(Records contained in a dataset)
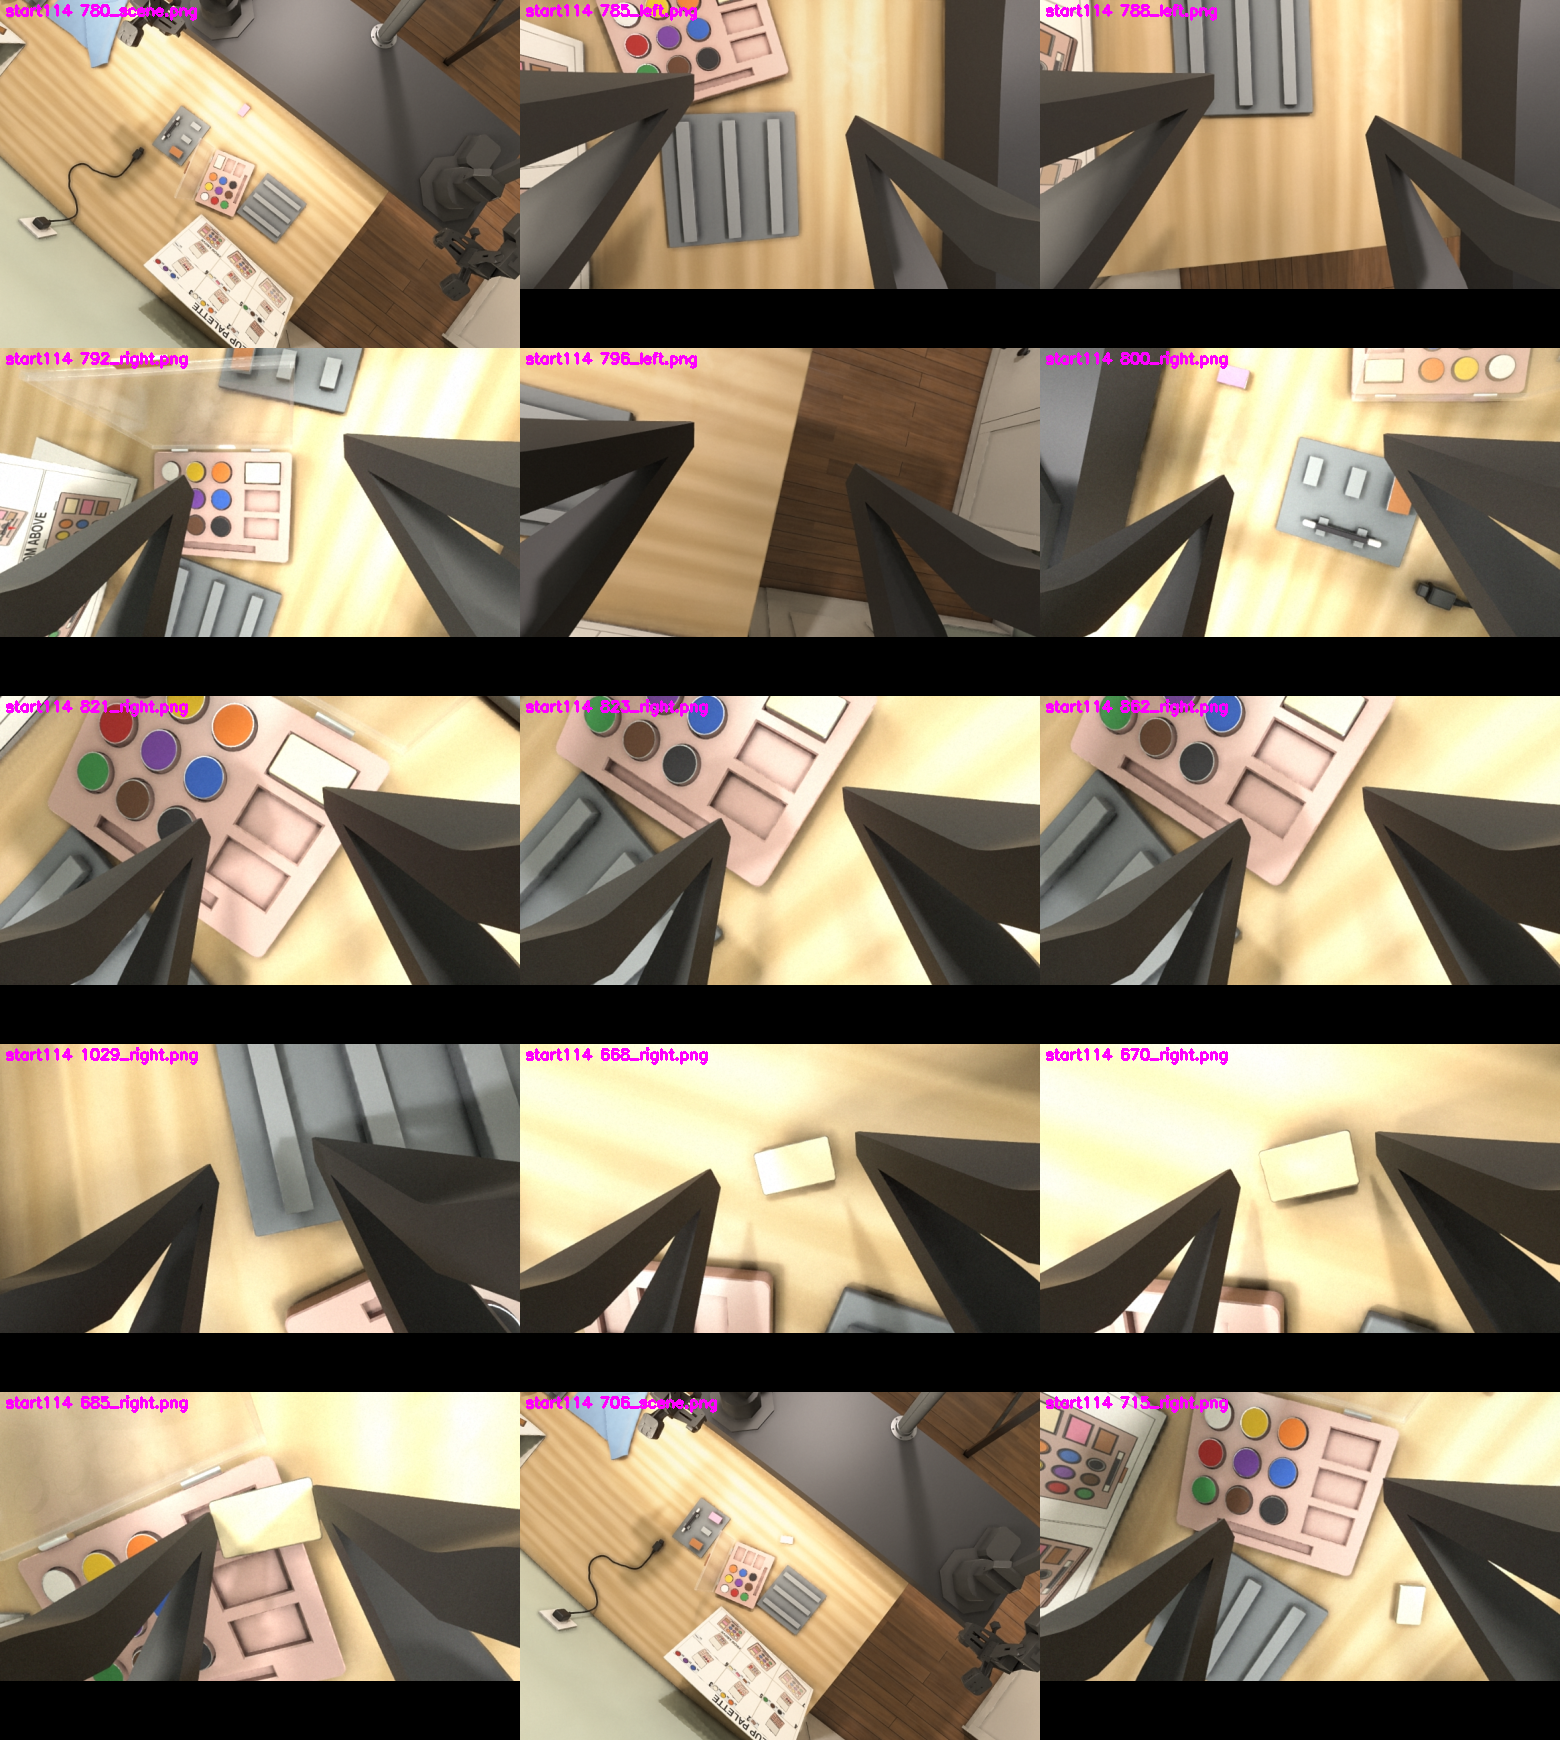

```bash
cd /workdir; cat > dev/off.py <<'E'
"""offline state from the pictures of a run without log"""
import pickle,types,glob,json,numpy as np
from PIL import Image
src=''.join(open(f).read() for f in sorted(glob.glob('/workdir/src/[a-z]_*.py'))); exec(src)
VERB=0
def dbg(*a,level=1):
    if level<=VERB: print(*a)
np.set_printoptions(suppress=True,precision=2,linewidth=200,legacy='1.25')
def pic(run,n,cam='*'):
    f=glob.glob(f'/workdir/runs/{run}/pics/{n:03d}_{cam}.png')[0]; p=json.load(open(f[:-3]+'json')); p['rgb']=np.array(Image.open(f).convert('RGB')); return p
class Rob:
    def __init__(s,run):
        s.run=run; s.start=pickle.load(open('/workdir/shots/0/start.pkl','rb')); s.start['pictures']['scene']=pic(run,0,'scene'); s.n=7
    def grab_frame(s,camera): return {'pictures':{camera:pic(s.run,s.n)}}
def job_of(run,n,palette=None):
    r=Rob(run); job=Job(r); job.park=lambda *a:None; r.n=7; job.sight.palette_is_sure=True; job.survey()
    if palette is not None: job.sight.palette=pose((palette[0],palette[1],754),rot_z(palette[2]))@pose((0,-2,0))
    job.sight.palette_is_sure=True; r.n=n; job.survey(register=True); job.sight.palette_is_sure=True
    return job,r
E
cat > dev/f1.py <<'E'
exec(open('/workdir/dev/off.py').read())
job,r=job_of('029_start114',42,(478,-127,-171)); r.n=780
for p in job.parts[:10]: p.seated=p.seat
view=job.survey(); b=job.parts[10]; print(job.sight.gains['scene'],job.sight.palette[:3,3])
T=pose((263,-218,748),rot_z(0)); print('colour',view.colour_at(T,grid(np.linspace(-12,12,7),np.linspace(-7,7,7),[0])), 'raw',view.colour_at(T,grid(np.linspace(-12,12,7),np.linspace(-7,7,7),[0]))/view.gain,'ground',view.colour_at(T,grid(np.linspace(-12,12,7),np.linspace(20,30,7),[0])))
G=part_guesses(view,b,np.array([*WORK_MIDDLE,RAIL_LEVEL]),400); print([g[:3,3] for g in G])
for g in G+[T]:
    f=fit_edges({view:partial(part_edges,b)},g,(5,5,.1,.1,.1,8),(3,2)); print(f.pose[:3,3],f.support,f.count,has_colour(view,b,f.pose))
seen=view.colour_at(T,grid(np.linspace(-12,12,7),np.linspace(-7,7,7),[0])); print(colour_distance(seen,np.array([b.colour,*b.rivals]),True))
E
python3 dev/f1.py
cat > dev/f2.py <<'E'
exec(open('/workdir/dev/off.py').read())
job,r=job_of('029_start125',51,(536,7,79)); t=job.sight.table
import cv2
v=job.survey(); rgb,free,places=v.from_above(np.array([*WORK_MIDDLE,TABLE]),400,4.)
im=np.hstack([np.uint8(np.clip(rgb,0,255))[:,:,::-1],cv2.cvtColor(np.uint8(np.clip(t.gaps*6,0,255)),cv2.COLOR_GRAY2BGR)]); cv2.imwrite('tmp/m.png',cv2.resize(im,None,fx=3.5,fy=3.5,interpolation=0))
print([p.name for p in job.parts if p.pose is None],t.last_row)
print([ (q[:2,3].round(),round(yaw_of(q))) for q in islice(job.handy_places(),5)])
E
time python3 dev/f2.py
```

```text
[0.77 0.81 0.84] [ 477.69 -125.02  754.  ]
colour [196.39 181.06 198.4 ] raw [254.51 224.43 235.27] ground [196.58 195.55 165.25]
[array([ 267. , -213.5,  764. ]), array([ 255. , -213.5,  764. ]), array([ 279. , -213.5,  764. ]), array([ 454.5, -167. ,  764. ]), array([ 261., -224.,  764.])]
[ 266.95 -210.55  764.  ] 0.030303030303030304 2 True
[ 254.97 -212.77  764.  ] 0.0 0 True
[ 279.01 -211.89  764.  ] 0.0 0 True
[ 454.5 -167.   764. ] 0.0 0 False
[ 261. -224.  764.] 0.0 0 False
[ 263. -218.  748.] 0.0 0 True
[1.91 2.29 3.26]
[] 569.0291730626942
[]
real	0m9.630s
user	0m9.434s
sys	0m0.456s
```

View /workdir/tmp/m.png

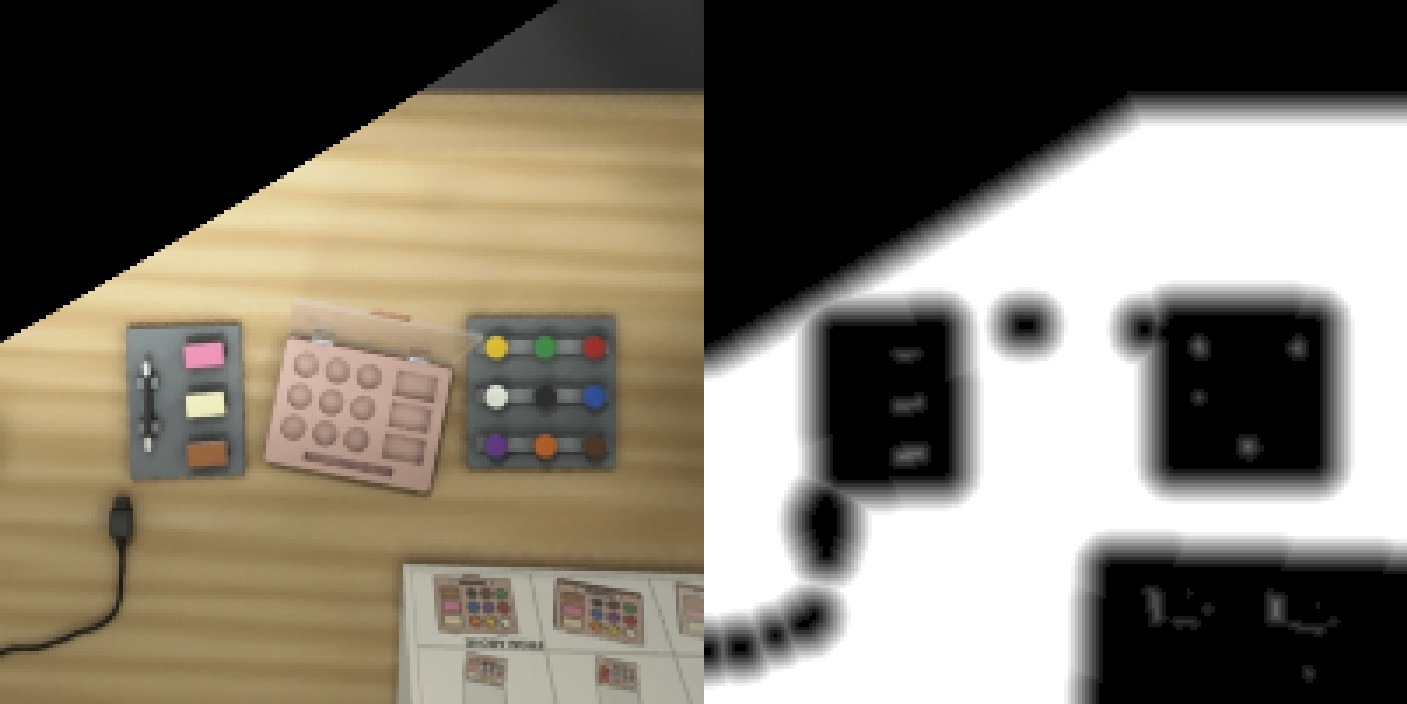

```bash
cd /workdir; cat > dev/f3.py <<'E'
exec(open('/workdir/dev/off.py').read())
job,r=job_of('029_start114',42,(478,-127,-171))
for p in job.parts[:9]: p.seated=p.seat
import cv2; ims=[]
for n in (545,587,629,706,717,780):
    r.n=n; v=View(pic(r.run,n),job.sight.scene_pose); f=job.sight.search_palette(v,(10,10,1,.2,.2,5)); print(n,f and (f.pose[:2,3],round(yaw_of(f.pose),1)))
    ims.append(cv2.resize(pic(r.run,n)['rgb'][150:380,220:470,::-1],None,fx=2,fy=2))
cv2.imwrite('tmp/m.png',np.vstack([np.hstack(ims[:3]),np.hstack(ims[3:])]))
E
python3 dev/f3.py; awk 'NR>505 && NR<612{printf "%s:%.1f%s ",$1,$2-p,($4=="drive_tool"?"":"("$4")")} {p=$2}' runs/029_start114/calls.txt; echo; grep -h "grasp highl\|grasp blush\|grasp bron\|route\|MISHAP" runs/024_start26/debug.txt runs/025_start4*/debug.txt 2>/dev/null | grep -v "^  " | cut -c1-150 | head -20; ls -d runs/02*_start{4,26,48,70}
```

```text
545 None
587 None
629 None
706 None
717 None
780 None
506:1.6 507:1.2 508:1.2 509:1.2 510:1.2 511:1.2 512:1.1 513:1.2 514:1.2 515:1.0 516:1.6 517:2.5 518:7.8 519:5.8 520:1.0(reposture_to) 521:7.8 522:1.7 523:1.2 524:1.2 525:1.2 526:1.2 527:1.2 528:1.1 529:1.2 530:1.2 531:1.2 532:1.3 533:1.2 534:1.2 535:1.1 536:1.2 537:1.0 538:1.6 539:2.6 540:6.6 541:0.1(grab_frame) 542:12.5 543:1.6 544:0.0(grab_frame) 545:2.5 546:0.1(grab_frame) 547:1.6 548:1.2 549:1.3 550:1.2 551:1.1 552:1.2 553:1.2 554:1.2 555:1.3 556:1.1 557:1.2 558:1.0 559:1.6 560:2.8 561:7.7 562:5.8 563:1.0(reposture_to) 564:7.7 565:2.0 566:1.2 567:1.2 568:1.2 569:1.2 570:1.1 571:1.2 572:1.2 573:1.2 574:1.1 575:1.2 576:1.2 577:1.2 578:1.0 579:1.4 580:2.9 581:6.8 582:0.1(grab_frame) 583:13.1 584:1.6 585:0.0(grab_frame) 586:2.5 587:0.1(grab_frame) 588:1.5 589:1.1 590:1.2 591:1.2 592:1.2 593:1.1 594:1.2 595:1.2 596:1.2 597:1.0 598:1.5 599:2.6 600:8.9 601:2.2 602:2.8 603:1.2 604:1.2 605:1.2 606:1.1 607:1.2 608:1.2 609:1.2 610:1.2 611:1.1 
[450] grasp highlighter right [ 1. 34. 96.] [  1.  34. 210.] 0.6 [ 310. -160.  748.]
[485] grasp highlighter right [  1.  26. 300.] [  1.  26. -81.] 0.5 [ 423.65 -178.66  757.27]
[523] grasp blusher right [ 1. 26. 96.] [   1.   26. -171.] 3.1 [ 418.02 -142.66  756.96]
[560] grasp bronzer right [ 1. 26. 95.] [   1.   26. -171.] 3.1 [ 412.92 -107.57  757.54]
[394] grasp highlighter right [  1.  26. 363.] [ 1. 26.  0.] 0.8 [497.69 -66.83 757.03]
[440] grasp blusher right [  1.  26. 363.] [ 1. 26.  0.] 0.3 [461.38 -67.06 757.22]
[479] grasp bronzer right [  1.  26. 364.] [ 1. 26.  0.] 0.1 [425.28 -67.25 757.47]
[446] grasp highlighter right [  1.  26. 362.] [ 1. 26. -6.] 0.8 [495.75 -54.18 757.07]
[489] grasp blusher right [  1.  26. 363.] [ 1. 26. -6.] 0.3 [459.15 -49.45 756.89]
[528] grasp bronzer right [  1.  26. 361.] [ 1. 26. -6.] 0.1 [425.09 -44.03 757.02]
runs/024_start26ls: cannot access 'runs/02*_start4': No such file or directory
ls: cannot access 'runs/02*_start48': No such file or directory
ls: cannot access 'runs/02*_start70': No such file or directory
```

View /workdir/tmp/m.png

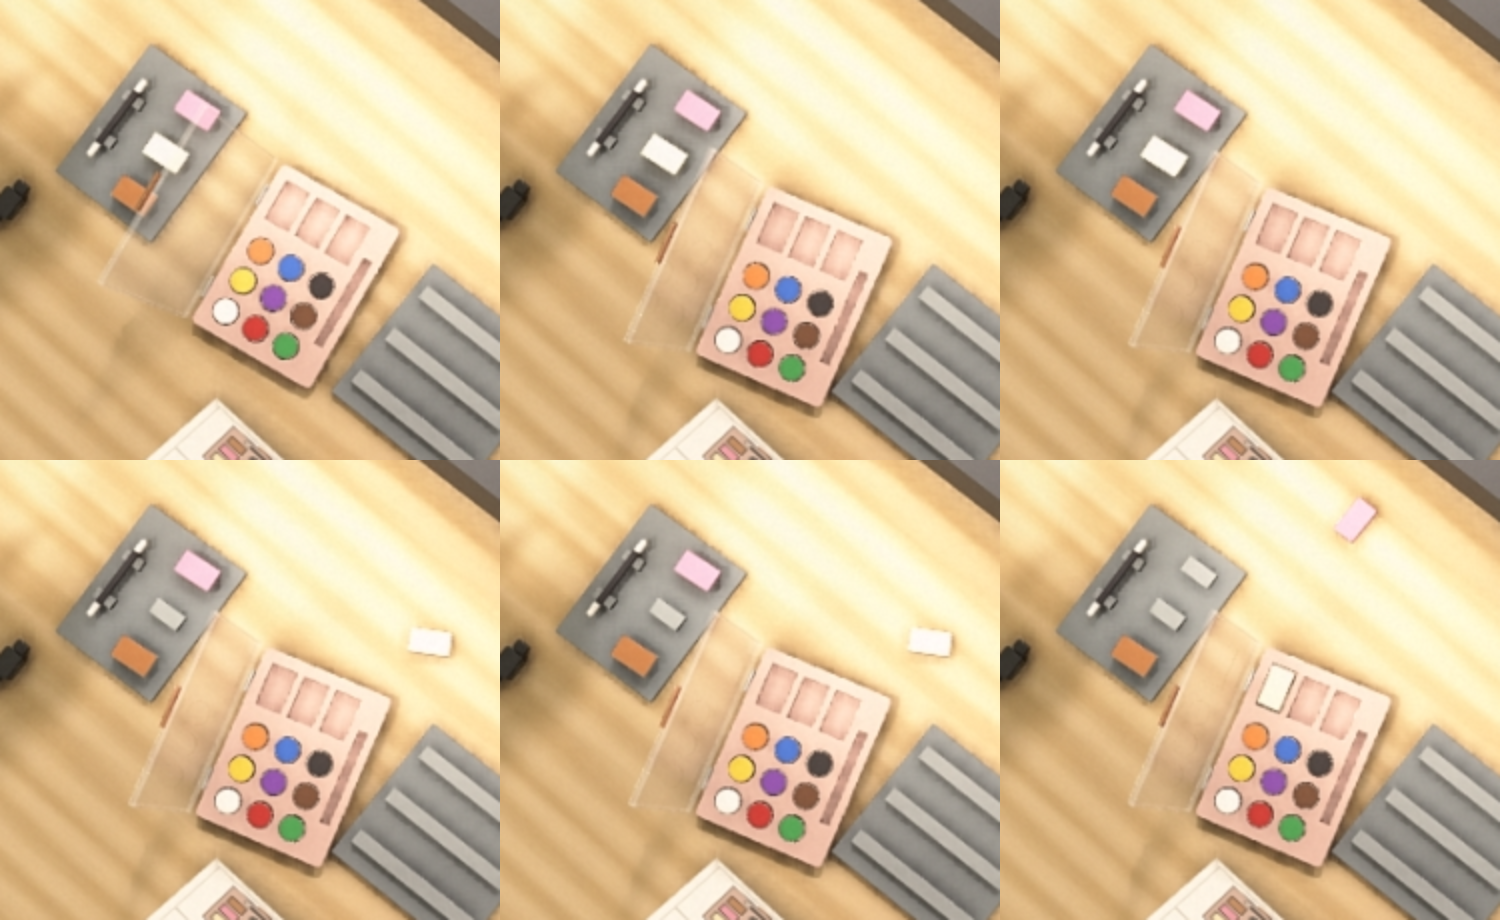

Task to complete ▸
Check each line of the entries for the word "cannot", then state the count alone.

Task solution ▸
3